Tribeca's Best Market Closes: 'The Economics Couldn't Make Sense'

A customer, one of many on Tuesday afternoon, discovers Best Market closed. Photo: Carl Glassman/Tribeca Trib

Oct. 30, 2018

“I’m crying. I hate Whole Foods!”

Like dozens of other dismayed shoppers who found themselves standing outside the suddenly shuttered Best Market at 316 Greenwich Street on Tuesday afternoon, Doris Denizard was trying to come to terms with the closing of her favorite store—and bemoaning the Tribeca option, just down the street.

“I would go in every single day,” continued Denizard, 80, a 43-year resident of Independence Plaza. “I say, ‘What am I going to make today?’ And I know everybody there. They’re all my friends.”

“Whole Foods is not a convenient neighborhood store,” said another shopper, who did not want his name used. “I feel like a rat in a maze in there. This is a nice neighborhood alternative.” And less expensive, people agreed.

The unannounced closing of Tribeca’s main alternative to Whole Foods brought an end to the store’s two years and nine months in Tribeca. Best Market had taken over the space occupied by the struggling Food Emporium, acquired by the Long Island-based chain in a bankruptcy auction.

The store’s closing, which leaves only a Duane Reade standing amid the empty Independence Plaza storefronts along Greenwich Street, comes just weeks after the announcement that PS 150, also in Independence Plaza, would not be given an extension on its lease by the landlords, Vornado Realty Trust and Stellar Management. With the help of elected officials, school parents are hoping to reverse that decision. But in a phone interview with the Trib Tuesday evening, Or Raitses, co-owner of the 28-store Best Market chain, said, “There’s no hard feeling for us with the landlord.”
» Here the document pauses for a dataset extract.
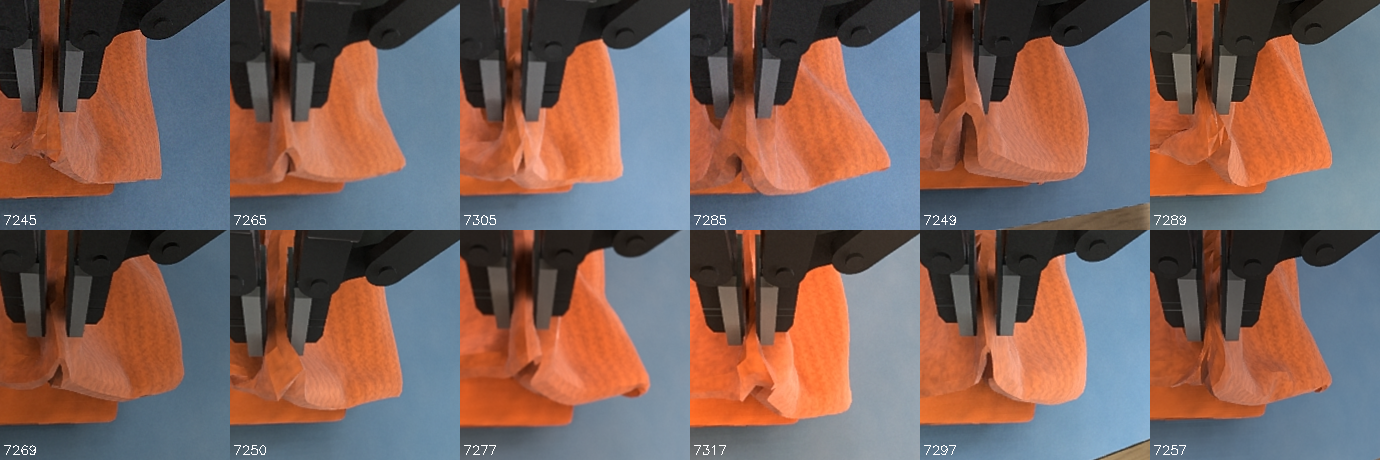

“They never asked us to leave but we were not profitable there,” he said. “To stay in the space with temporary extensions just didn’t make sense to us.”

Aside from the competition from Whole Foods, Raitses said, “Once Target [which sells groceries] came in, it put a little bit of headwind into our progress and then, also, we had a long period of time when there was scaffolding and screening in front of the store right when we opened. That made it very difficult for us to get some street awareness.”

By the time the store opened, Raitses said, there was only a year left on the former Food Emporium lease, which the owners extended for another year, ending last month.

A spokesperson for the owners told the Trib in a statement: “Vornado and Stellar Management are disappointed Best Market has declined ownership's offer to extend their lease at Independence Plaza and will be vacating the space. Stellar and Vornado are actively pursuing tenants for the space that will be a benefit for the residents and the surrounding community.

“We wanted to give it a good shot,” Raitses said, “and simply the economics couldn’t make sense any more.” He said the employees in the Tribeca Best Market would be kept on in other stores, closer to where they live.

“We’re going to miss you,” Denizard called to one of the workers exiting the store.

“I’m going to miss you, too,” he replied.

“But I’m going to be here this week,” he added, “helping them take this stuff out.”